Configure Kafka data sets to read and write data from and to Kafka topics, and use this data as a source of events, such as customer calls or messages. Your application can use these events as input for rules that process data in real time and then trigger actions.
For example, when a customer who has a checking account with UPlus Bank accesses the bank's ATM, this event can initiate an associated action, such as displaying an offer for a new credit card on the ATM's screen. For more information, see Triggering a real-time event with the Event Stream service.
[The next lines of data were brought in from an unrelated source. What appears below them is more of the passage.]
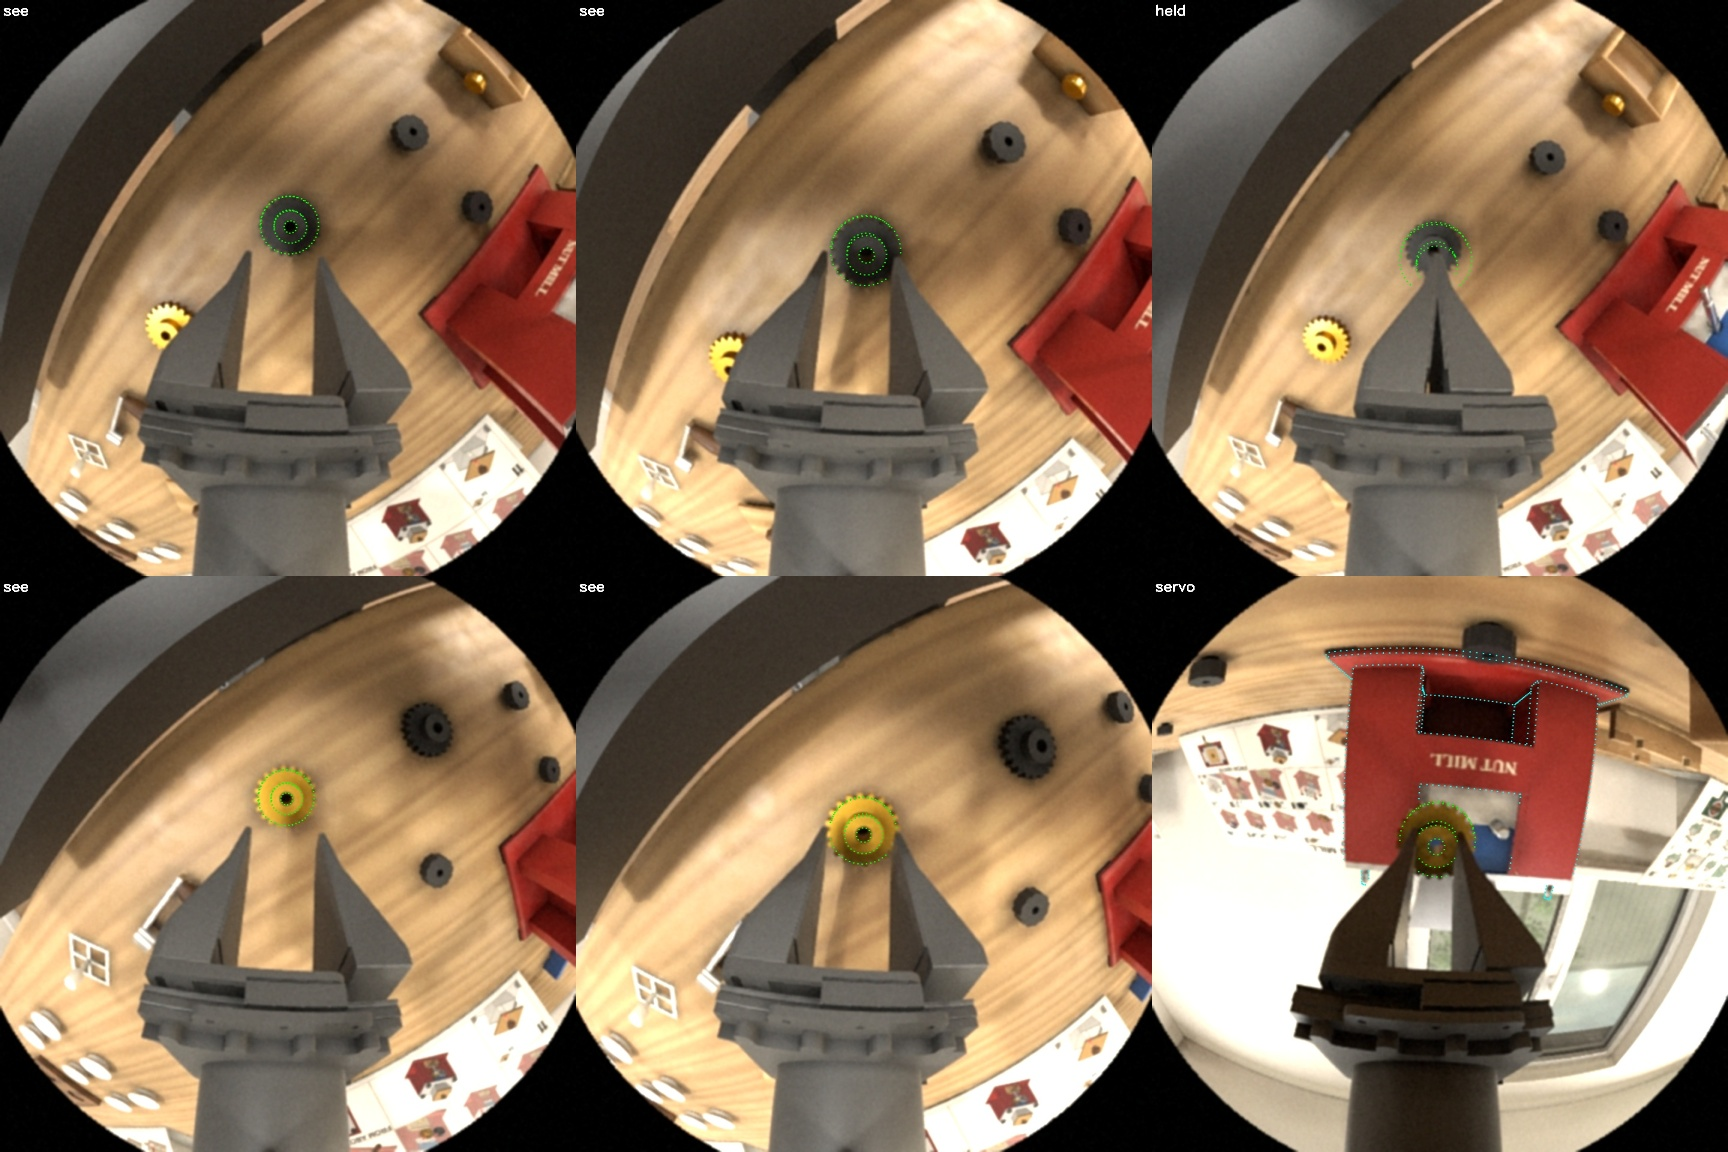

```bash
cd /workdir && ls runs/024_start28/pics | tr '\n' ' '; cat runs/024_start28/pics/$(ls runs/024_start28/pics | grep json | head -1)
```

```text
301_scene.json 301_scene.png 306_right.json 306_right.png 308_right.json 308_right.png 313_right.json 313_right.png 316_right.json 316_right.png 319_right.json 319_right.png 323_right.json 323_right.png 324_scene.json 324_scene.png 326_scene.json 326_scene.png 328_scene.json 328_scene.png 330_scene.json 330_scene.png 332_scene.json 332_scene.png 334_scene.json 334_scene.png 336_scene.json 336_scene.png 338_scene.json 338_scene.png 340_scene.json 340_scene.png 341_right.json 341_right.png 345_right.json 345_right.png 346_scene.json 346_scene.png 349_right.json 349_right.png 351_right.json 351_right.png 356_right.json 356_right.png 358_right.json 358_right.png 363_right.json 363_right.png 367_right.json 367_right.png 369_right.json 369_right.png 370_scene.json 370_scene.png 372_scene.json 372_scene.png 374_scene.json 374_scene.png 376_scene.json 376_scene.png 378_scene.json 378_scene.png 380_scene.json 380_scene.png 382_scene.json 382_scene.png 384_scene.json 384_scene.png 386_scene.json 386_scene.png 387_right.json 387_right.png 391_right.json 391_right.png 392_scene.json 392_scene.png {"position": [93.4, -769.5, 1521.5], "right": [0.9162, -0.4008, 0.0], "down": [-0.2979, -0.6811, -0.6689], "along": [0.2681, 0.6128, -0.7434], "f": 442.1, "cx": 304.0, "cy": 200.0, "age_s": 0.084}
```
You can connect to an Apache Kafka cluster version 0.10.0.1 or later.
- In Dev Studio, click .
- Provide the data set label and identifier.
- From the Type list, select Kafka.
- Provide the Context , Apply to class, and select Add to ruleset.
- Click Create and open.
- In the Connection section, in the Kafka configuration
instance field, perform one of the following actions:
- Select a Kafka configuration instance in the Data-Admin-Kafka class.
- Create a Kafka configuration instance (for example, when no instances are present)
by clicking the Open icon.
For more information, see Creating a Kafka configuration instance.
- Check whether Pega Platform is connected to the Kafka cluster by clicking Test connectivity.
- In the Topic section, perform one of the following actions:
- Select Create new, and then enter the topic name to define a new topic in the Kafka cluster.
- Select Select from list, and then connect to an existing topic in the Kafka cluster.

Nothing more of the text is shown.